Field Notes and The Weather Makers have both been touted as the next Silent Spring—as was Gore’s Earth in the Balance, and Bill McKibben’s The End of Nature before that. We should be thrilled if Kolbert and Flannery’s books gain, in tandem, even half the traction that Silent Spring achieved. Carson’s salvo possessed a startling novelty that no current intervention, however astute, can equal on as familiar a threat as climate change. However, the comparison to Carson is spot on in an unexpected way. The New Yorker articles that became Silent Spring arrived in the wake of the Cuban Missile Crisis, exhorting an America awash in paranoia to take charge of its fears by changing the way it lived. Carson redirected some of the national anxiety away from the Red Peril to the doom perched on the kitchen shelf. By revealing how small domestic choices could help secure a more inhabitable world long-term, Silent Spring altered the landscape of fear—and ultimately, the laws as well.
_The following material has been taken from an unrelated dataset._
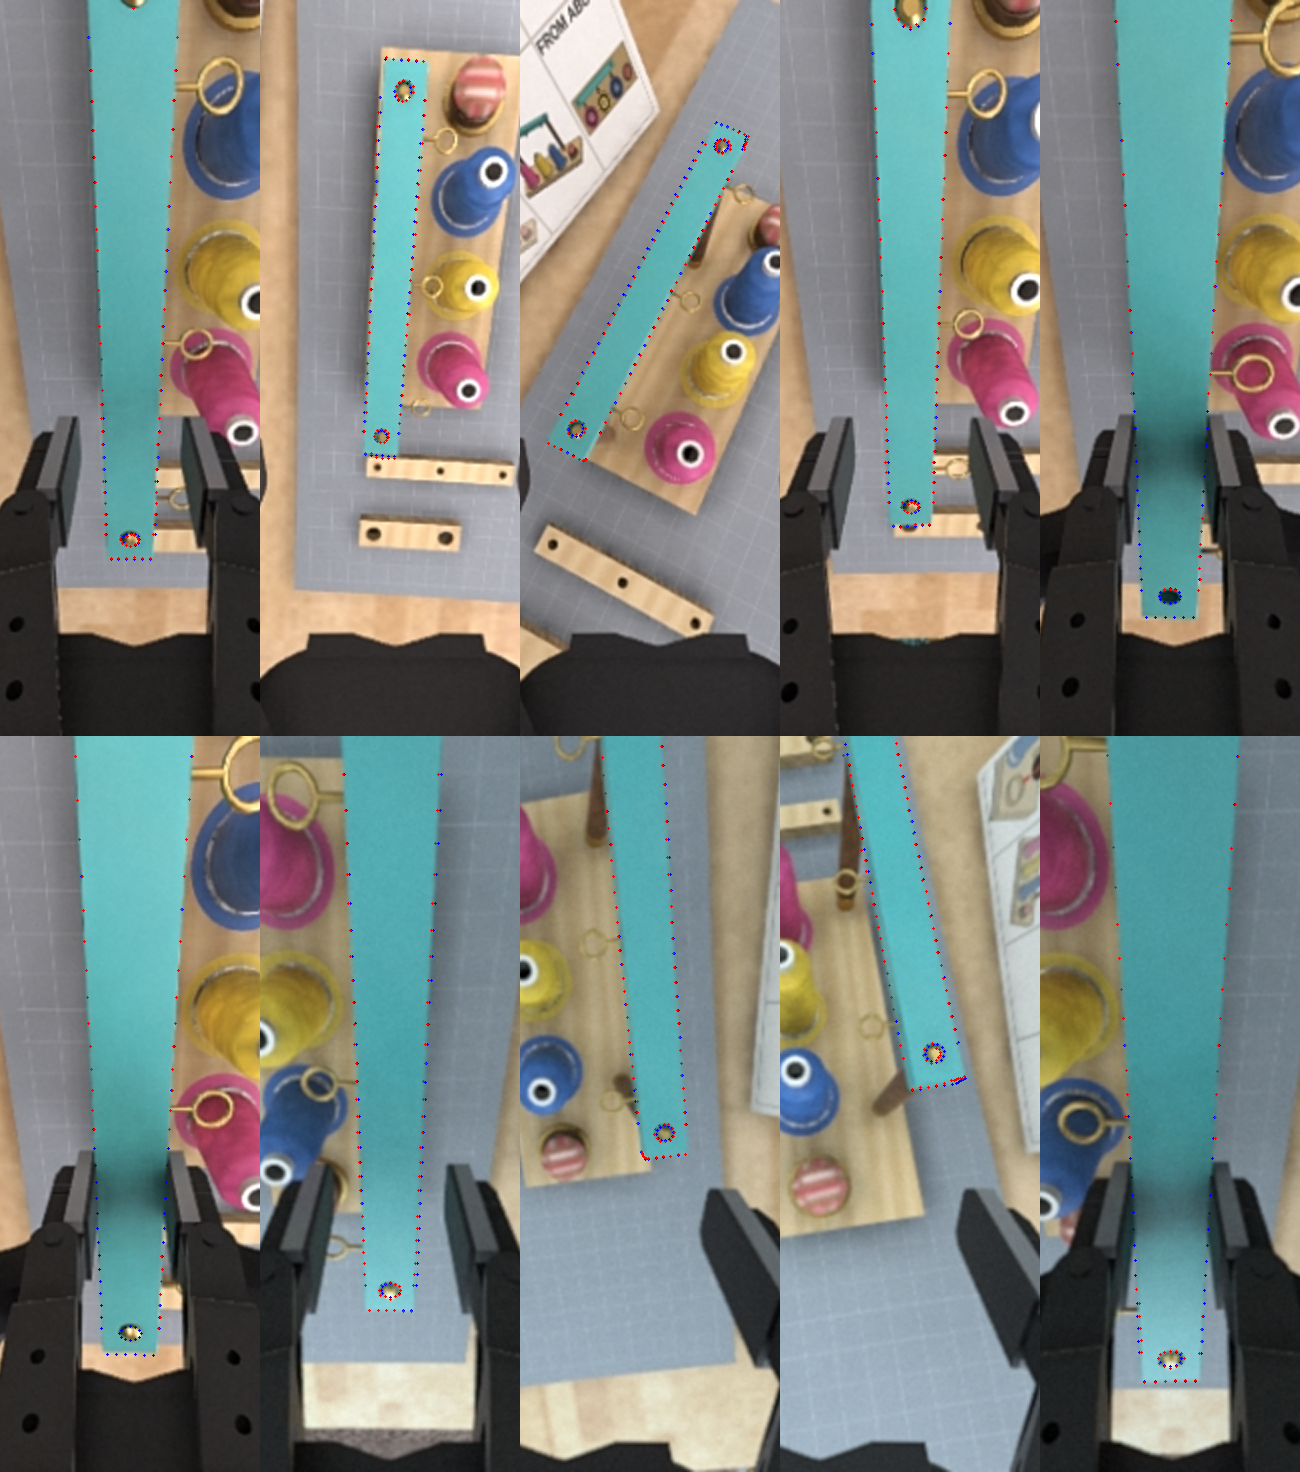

The public outrage that her book stirred led to the banning of DDT and PCBs, as well as to landmark legislation like the Clean Waters Act, the Clean Air Act, and the creation of the Environmental Protection Agency. In our own age of sprawling paranoia, let’s hope that Kolbert and Flannery’s arguments refocus our fears, directing them toward the most encompassing, definitive threat of all: the slow violence of what a more hotheaded writer might call climatic terrorism.